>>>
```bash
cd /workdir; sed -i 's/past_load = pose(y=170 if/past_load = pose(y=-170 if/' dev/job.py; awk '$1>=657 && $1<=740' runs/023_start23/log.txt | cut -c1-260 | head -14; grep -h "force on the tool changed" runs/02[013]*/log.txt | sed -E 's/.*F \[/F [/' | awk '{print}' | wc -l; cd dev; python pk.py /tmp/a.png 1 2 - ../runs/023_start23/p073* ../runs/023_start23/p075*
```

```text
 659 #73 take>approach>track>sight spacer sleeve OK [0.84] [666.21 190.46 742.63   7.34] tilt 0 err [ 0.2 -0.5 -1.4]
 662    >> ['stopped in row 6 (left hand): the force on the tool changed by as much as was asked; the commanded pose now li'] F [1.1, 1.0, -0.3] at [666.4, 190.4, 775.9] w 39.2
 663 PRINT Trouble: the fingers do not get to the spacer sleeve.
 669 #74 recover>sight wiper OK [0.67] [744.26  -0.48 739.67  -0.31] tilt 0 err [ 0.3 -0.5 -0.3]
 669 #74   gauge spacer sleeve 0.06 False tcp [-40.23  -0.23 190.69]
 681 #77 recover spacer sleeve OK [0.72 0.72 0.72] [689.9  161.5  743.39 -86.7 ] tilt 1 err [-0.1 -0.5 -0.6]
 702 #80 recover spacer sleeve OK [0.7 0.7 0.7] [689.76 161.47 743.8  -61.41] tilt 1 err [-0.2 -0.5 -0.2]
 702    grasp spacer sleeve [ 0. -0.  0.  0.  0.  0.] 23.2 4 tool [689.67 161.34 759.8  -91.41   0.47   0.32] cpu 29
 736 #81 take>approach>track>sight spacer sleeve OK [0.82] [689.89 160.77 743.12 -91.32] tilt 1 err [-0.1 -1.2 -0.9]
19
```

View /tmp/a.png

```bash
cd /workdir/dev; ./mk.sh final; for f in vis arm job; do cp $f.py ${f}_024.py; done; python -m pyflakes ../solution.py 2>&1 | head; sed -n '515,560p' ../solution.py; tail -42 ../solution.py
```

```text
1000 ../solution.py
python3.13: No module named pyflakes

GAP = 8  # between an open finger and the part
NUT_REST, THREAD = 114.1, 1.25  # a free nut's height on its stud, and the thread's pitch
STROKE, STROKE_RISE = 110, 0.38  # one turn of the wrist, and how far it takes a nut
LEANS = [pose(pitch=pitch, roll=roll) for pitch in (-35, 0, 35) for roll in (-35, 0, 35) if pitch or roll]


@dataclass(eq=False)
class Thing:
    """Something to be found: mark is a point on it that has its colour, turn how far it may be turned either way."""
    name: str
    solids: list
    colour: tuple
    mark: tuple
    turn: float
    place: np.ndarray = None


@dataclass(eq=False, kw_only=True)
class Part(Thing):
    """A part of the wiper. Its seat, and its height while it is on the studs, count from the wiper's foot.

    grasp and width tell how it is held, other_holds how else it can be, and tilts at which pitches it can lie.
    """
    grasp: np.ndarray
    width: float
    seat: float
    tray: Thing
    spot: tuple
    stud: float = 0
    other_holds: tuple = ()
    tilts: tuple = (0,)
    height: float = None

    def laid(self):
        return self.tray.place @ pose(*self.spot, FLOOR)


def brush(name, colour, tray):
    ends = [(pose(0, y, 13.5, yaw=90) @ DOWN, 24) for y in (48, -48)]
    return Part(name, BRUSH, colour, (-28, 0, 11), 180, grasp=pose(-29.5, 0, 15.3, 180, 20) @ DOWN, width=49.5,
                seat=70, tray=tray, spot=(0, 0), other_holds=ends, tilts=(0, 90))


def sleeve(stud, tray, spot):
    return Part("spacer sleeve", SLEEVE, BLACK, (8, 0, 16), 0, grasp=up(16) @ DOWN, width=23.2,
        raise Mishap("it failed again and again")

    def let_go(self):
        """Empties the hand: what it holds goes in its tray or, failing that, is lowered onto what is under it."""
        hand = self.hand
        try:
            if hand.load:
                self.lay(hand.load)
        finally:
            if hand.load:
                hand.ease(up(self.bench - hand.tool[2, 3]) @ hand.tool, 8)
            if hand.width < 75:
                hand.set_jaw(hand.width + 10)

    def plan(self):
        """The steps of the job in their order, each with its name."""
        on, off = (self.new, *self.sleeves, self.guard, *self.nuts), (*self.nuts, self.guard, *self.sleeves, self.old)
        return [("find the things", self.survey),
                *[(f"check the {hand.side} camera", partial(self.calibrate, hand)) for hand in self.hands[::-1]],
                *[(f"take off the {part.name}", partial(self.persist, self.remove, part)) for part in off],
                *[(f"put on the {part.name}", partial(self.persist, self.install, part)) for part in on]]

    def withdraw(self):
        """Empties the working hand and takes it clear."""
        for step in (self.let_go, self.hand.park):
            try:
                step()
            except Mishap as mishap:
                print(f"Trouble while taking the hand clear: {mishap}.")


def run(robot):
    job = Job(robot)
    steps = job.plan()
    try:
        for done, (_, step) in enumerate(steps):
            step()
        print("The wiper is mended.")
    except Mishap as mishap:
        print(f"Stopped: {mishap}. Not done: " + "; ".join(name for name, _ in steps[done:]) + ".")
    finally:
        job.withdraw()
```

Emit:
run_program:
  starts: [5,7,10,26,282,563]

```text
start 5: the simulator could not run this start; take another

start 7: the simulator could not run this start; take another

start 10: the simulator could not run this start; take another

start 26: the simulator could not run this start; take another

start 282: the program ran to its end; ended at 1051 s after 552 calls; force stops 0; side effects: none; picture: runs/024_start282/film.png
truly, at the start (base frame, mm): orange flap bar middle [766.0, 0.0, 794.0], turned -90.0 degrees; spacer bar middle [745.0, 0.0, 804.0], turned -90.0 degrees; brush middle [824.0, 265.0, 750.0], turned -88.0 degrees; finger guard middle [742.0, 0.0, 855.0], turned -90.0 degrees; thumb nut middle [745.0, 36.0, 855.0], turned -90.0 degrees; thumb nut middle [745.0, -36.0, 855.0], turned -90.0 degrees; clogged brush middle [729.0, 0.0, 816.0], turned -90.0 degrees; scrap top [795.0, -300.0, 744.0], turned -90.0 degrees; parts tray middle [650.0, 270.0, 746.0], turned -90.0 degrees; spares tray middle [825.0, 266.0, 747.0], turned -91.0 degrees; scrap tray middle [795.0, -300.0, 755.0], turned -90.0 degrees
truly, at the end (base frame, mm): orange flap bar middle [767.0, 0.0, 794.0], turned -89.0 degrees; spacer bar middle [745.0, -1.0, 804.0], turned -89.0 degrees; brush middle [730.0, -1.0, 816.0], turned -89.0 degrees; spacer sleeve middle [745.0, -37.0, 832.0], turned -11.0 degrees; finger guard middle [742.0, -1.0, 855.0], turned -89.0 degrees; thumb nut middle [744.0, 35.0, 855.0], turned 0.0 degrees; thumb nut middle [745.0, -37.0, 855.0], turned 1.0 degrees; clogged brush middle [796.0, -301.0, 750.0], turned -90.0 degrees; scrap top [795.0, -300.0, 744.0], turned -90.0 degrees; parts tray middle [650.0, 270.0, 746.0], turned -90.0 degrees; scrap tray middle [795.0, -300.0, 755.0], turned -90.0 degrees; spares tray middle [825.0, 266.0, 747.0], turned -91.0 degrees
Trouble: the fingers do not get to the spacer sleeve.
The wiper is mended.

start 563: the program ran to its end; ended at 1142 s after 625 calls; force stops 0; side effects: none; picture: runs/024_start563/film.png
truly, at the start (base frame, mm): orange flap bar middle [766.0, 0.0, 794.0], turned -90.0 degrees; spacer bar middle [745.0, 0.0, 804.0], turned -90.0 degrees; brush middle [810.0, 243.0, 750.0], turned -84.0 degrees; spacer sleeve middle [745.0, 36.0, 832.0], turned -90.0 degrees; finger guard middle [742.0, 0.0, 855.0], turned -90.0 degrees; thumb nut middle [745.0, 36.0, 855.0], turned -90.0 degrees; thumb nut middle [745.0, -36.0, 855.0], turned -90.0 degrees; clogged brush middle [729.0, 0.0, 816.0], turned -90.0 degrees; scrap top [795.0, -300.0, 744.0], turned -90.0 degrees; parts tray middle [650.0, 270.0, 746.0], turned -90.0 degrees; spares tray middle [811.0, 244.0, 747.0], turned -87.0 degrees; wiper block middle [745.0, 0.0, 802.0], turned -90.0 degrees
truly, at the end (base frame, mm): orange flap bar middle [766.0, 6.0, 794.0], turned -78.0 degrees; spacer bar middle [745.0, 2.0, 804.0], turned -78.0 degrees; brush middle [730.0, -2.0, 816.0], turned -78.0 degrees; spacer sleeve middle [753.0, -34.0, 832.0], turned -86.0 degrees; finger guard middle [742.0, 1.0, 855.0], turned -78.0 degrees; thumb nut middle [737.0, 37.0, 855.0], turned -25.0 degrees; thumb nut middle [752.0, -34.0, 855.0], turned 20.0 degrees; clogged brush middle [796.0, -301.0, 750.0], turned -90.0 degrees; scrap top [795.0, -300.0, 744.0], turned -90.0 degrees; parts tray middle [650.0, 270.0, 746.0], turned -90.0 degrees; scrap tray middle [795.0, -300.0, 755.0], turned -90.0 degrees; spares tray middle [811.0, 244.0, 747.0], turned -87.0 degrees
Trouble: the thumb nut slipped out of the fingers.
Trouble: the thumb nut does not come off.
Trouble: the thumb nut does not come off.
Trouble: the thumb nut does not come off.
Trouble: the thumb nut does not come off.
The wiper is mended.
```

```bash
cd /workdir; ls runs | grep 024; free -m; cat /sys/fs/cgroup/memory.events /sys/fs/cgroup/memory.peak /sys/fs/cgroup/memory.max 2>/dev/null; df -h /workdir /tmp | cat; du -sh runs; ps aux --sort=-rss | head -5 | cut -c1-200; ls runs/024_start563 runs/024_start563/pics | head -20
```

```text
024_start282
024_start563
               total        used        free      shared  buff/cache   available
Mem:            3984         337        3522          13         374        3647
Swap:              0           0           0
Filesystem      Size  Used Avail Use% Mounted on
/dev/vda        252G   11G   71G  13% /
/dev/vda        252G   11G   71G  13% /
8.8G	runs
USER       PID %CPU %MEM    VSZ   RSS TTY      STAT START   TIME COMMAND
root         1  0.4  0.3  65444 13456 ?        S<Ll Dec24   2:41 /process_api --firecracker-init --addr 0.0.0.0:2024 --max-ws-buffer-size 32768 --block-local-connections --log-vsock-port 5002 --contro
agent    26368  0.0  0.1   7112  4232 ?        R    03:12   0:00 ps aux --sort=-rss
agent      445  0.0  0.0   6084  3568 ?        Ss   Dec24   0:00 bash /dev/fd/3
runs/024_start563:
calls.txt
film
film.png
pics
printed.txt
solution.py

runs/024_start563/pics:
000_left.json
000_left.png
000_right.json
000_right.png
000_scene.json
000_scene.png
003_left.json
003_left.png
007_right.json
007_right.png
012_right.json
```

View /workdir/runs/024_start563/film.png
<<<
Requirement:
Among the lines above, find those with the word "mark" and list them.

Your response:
    """Something to be found: mark is a point on it that has its colour, turn how far it may be turned either way."""
    mark: tuple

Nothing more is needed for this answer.